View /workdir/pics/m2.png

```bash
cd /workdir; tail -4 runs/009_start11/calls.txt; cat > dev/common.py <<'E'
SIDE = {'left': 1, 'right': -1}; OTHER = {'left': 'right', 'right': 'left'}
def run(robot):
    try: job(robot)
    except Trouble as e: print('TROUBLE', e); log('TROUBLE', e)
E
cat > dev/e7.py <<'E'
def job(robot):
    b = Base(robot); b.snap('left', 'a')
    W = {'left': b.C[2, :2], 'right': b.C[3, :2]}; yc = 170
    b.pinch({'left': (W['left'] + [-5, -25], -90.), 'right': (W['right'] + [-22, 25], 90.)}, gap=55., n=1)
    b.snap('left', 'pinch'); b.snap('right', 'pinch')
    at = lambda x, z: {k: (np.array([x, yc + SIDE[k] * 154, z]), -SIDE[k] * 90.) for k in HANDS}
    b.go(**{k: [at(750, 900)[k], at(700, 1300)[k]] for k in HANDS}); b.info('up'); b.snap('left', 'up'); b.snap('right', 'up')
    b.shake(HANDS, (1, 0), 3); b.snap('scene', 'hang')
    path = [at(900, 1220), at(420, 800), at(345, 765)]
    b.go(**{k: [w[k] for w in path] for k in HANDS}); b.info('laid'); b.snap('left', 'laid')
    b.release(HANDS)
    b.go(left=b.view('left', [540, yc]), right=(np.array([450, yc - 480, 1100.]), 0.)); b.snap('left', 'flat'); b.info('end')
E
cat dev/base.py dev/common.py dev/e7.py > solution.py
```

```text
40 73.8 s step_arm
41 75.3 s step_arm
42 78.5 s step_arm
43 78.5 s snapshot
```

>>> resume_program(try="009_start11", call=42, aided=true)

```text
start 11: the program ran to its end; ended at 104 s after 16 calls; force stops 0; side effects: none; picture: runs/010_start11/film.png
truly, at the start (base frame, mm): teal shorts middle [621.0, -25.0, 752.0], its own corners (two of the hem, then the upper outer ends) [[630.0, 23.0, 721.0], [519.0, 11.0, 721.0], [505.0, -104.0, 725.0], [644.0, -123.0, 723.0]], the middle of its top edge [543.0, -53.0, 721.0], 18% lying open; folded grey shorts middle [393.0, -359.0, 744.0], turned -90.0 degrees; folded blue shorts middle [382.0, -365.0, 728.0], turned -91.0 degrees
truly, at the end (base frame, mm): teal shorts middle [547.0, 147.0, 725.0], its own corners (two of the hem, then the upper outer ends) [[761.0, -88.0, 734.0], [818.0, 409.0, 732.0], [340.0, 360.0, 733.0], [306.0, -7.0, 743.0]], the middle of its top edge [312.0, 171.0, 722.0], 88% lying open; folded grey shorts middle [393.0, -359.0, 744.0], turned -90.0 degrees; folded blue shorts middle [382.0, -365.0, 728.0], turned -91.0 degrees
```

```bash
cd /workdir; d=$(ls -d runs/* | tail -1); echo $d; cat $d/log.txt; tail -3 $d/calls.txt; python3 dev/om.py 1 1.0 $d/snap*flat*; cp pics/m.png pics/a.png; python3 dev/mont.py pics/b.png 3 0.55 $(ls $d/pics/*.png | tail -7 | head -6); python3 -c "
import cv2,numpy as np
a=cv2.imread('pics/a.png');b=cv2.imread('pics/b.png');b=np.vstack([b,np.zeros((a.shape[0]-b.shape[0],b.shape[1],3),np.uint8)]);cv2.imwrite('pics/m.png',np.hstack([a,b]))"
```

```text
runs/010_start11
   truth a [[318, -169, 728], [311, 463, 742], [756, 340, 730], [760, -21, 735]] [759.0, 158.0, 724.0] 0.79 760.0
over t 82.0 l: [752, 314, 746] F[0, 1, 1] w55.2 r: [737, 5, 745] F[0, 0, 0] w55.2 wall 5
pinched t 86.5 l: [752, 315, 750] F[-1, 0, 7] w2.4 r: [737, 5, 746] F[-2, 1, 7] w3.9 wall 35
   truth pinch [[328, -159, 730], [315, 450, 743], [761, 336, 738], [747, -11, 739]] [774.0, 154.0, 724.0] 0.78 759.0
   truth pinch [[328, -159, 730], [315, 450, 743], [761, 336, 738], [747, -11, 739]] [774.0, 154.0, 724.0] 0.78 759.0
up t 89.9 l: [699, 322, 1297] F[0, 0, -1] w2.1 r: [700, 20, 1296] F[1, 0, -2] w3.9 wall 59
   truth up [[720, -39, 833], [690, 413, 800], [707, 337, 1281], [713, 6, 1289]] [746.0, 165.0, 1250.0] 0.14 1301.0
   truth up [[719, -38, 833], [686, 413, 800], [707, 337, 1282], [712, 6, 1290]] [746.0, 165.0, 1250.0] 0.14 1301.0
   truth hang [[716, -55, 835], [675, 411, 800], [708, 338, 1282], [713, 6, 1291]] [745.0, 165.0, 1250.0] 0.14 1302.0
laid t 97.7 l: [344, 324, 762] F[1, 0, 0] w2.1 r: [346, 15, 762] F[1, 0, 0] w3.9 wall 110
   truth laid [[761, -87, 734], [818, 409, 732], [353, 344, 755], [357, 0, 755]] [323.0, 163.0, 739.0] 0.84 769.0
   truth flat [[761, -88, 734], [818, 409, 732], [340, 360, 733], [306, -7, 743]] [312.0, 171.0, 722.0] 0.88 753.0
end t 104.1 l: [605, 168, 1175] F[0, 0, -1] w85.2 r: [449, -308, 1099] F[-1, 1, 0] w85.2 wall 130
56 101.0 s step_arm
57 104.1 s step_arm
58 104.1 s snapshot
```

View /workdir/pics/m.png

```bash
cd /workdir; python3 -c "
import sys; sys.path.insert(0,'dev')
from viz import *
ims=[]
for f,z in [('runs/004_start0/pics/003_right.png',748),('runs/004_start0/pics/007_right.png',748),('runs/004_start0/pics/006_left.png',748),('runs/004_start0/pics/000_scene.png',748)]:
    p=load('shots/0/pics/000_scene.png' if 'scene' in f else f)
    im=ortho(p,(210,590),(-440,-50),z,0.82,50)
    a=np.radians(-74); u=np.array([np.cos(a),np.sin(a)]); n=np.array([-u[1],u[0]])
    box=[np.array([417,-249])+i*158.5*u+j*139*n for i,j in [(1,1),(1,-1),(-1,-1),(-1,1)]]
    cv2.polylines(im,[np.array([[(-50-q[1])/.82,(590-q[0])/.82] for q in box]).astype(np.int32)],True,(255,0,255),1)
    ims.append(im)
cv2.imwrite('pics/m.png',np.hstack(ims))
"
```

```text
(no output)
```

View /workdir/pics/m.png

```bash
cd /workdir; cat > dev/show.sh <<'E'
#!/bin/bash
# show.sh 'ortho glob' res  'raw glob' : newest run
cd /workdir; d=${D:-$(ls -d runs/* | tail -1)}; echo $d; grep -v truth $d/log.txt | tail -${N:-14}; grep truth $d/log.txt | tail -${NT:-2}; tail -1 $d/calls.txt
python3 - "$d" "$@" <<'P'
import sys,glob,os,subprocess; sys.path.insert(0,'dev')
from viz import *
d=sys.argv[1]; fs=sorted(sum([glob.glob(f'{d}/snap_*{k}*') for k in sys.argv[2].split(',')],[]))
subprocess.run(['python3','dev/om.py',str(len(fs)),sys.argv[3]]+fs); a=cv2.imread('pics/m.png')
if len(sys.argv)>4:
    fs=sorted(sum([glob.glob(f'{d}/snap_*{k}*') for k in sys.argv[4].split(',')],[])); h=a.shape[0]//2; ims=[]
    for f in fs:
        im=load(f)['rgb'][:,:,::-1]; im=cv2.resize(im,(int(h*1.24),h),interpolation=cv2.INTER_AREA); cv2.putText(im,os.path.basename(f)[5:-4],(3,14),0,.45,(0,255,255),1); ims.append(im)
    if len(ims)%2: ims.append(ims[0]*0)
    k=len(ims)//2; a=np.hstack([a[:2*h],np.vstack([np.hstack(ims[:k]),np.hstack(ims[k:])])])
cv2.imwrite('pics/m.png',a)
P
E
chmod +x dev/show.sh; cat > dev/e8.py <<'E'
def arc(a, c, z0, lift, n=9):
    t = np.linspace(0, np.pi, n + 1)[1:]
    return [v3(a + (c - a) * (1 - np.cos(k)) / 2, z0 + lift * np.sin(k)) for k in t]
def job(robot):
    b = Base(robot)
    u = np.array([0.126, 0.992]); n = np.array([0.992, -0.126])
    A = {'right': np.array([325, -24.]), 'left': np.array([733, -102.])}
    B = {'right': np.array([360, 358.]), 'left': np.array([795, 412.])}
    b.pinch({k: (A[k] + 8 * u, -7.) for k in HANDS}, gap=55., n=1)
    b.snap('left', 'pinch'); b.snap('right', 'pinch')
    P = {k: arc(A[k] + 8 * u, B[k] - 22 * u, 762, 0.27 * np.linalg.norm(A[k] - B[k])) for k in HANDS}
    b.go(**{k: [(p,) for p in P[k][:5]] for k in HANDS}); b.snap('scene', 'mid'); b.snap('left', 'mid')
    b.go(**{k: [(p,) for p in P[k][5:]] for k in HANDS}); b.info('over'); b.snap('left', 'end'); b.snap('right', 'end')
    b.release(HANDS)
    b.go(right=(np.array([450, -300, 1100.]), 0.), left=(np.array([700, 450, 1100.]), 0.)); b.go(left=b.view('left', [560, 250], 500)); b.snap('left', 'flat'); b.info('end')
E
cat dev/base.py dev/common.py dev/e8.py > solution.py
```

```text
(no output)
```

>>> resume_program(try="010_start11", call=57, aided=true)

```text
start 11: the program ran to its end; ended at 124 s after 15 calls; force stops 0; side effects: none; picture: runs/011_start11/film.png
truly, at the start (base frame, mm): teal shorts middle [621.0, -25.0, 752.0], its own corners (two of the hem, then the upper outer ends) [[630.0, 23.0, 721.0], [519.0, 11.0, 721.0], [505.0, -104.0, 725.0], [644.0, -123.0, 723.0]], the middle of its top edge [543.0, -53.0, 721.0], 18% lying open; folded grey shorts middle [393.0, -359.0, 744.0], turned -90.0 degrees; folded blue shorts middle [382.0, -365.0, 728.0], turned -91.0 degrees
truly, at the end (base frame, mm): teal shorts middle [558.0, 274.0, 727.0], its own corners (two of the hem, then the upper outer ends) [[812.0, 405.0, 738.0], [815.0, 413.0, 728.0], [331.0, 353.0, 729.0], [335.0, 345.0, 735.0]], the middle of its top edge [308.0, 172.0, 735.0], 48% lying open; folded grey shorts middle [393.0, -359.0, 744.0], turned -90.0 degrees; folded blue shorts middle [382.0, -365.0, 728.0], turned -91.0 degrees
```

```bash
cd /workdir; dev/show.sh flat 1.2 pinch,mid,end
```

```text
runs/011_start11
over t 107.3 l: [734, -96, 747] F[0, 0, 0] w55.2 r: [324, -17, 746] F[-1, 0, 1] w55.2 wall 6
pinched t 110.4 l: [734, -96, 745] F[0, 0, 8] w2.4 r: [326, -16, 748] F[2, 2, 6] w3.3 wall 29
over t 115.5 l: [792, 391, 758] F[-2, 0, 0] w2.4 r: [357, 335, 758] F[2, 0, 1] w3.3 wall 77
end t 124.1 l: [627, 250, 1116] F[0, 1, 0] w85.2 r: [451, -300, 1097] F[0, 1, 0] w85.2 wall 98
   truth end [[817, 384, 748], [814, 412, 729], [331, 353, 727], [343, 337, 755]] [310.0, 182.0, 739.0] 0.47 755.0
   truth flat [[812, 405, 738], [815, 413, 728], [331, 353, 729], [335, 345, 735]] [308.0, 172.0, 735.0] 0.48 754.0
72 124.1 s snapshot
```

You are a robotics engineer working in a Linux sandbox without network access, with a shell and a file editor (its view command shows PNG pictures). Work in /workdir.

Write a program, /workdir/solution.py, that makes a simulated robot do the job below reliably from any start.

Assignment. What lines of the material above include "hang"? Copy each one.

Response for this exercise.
    b.shake(HANDS, (1, 0), 3); b.snap('scene', 'hang')
   truth hang [[716, -55, 835], [675, 411, 800], [708, 338, 1282], [713, 6, 1291]] [745.0, 165.0, 1250.0] 0.14 1302.0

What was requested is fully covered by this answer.